On 02/15/2013 10:01 PM, Eric Blake wrote:
On 02/14/2013 05:00 AM, Stefan Berger wrote:
>
>
> +static char *
> +qemuCommandPrintFDSet(int fdset, int fd, int open_flags, const char *name)
> +{
> + const char *mode = "";
> + virBuffer buf = VIR_BUFFER_INITIALIZER;
> +
> + if (name) {
> + switch ((open_flags & O_ACCMODE)) {
> + case O_RDONLY:
> + mode = "RDONLY:";
> + break;
> + case O_WRONLY:
> + mode = "WRONLY:";
> + break;
> + case O_RDWR:
> + mode = "RDWR:";
> + break;
Is it worth a default case when the mode is unrecognized? Then again,
unless the Linux kernel ever gains O_SEARCH/O_EXEC support, there
probably won't ever be any code hitting the default case.

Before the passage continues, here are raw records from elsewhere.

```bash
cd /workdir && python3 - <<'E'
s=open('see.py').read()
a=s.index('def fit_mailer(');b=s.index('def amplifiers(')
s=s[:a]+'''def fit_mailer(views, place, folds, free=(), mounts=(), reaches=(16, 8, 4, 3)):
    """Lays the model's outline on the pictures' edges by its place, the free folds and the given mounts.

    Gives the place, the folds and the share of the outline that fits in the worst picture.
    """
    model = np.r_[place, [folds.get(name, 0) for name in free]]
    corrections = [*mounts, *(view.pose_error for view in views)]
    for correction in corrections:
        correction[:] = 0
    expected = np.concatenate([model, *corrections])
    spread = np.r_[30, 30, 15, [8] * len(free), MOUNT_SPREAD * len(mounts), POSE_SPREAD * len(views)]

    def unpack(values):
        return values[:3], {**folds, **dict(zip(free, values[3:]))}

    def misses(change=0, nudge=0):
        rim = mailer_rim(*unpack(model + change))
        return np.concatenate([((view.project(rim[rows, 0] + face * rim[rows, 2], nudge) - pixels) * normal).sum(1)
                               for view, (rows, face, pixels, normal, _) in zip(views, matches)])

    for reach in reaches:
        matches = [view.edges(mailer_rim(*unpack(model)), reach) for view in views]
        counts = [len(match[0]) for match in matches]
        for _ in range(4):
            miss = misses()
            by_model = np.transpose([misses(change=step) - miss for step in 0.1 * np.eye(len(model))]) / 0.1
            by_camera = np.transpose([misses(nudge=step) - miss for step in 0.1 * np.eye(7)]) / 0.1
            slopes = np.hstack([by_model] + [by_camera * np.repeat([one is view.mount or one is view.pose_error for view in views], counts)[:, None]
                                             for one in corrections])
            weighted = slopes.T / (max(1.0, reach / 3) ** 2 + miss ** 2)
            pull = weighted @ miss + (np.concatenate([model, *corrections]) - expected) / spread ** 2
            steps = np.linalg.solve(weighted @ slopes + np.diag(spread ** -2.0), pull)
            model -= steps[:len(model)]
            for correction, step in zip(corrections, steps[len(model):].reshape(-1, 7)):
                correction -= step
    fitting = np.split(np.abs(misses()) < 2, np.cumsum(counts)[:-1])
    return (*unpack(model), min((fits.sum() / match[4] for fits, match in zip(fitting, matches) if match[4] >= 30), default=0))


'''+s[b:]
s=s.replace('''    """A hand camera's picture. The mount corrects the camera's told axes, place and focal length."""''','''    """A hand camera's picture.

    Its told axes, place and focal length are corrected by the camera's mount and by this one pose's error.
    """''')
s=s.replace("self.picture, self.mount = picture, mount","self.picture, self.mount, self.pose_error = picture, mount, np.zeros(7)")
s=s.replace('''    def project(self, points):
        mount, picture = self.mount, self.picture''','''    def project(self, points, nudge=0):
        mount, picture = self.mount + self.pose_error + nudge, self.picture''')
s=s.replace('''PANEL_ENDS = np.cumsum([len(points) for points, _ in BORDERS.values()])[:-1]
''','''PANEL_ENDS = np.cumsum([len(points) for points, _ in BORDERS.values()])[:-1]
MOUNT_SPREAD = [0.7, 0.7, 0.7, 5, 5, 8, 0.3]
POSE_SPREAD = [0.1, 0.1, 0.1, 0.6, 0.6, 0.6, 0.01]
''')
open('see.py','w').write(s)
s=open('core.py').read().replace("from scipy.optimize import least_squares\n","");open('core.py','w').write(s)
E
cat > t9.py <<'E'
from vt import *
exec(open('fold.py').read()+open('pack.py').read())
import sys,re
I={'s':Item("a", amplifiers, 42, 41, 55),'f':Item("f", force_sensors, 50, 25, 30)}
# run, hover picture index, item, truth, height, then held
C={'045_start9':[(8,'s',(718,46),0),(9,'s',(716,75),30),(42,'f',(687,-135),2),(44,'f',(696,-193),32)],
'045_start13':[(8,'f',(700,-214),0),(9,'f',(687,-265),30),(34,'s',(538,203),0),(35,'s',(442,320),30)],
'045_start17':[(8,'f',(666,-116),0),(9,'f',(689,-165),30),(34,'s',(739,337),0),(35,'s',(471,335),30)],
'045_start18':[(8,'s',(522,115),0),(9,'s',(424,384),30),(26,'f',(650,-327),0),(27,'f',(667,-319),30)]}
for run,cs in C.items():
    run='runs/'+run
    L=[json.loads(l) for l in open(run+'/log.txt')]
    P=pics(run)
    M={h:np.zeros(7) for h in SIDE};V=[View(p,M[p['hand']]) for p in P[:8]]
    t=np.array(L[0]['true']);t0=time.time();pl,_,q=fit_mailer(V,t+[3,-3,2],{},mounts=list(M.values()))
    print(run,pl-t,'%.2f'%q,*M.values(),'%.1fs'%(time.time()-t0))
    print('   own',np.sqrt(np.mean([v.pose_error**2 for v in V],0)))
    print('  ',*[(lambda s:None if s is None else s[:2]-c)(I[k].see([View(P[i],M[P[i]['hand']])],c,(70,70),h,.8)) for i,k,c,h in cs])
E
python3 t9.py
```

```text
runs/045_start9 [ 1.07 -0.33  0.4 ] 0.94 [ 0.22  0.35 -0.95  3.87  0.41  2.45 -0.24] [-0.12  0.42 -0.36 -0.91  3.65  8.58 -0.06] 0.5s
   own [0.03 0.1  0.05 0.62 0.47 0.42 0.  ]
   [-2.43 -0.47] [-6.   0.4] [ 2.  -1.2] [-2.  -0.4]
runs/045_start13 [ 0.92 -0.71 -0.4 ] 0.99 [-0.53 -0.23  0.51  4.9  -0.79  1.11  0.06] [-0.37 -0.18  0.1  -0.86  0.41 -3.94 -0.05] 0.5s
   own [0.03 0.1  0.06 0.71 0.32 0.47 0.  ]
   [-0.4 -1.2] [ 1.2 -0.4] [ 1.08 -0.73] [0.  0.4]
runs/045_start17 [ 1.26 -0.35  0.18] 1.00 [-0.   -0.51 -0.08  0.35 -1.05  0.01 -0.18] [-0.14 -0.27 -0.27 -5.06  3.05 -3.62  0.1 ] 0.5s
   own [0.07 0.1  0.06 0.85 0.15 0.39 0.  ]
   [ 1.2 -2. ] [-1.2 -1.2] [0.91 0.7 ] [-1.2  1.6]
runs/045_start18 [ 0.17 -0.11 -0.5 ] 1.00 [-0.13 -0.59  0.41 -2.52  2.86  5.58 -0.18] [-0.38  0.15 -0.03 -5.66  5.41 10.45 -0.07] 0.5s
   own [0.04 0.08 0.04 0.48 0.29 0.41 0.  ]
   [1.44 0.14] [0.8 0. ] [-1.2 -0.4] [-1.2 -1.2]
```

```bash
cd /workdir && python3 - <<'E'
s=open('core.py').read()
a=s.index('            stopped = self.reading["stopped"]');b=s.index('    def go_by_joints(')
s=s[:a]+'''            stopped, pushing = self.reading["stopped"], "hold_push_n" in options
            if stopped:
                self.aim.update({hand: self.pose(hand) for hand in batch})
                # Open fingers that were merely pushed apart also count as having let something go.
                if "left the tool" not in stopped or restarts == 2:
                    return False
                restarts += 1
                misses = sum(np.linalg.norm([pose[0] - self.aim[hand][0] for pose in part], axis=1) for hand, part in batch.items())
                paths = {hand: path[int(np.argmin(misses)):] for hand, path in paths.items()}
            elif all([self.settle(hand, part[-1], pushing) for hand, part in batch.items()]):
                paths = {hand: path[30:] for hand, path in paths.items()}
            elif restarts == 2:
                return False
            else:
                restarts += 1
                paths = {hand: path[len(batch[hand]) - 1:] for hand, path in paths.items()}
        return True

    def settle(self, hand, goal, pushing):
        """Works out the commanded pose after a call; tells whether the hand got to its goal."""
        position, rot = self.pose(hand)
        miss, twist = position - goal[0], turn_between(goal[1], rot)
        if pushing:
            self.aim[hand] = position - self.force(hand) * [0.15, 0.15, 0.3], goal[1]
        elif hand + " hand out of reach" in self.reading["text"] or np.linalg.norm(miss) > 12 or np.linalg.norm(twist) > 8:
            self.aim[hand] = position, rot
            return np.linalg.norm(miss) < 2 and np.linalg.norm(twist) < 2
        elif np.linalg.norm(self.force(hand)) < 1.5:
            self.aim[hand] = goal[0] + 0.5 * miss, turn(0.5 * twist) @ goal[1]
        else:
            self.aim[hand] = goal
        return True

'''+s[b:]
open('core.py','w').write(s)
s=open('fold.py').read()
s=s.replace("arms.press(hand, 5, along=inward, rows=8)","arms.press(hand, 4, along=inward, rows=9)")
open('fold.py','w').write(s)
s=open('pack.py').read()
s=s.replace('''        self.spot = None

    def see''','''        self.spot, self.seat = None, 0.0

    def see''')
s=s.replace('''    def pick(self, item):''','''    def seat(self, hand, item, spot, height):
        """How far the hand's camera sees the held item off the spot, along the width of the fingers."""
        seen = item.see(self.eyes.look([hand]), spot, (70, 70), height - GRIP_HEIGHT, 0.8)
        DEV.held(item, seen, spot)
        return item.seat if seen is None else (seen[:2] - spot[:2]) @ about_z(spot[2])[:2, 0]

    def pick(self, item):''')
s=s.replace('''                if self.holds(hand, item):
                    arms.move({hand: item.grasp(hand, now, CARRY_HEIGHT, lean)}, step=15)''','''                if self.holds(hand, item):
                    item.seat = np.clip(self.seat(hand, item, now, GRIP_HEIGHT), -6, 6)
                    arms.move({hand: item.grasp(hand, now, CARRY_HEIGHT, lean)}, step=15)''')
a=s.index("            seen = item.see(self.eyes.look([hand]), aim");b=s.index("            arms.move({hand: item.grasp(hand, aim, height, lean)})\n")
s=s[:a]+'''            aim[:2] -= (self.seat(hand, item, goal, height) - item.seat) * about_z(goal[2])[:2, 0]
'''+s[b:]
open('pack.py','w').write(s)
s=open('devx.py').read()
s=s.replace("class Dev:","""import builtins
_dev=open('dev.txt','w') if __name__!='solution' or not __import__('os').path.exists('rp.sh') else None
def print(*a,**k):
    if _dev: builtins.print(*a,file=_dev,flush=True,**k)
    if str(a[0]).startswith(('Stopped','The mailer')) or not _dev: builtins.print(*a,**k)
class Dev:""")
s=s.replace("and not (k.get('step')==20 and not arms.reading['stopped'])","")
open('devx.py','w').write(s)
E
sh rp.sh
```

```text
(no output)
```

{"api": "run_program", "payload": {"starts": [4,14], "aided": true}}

Then we can leave it as-is I suppose. We can always treat other flags
separately in this case statement if needed in the future.
> + }
> + }
> +
> + virBufferAsprintf(&buf, "set=%d,fd=%d%s%s", fdset, fd,
> + (name) ? ",opaque=" : "",
> + mode);
> + if (name)
> + virBufferEscape(&buf, ',', ",", "%s",
name);
Slightly easier to read as:
virBufferAsprintf(&buf, "set=%d,fd=%d", fdset, fd);
if (name)
virBufferEscape(&buf, ',', ",", ",opaque=%s", name);
Something like this, yes. 'mode' still needs to be printed in the
if(name) part but cannot be part of virBufferEscape.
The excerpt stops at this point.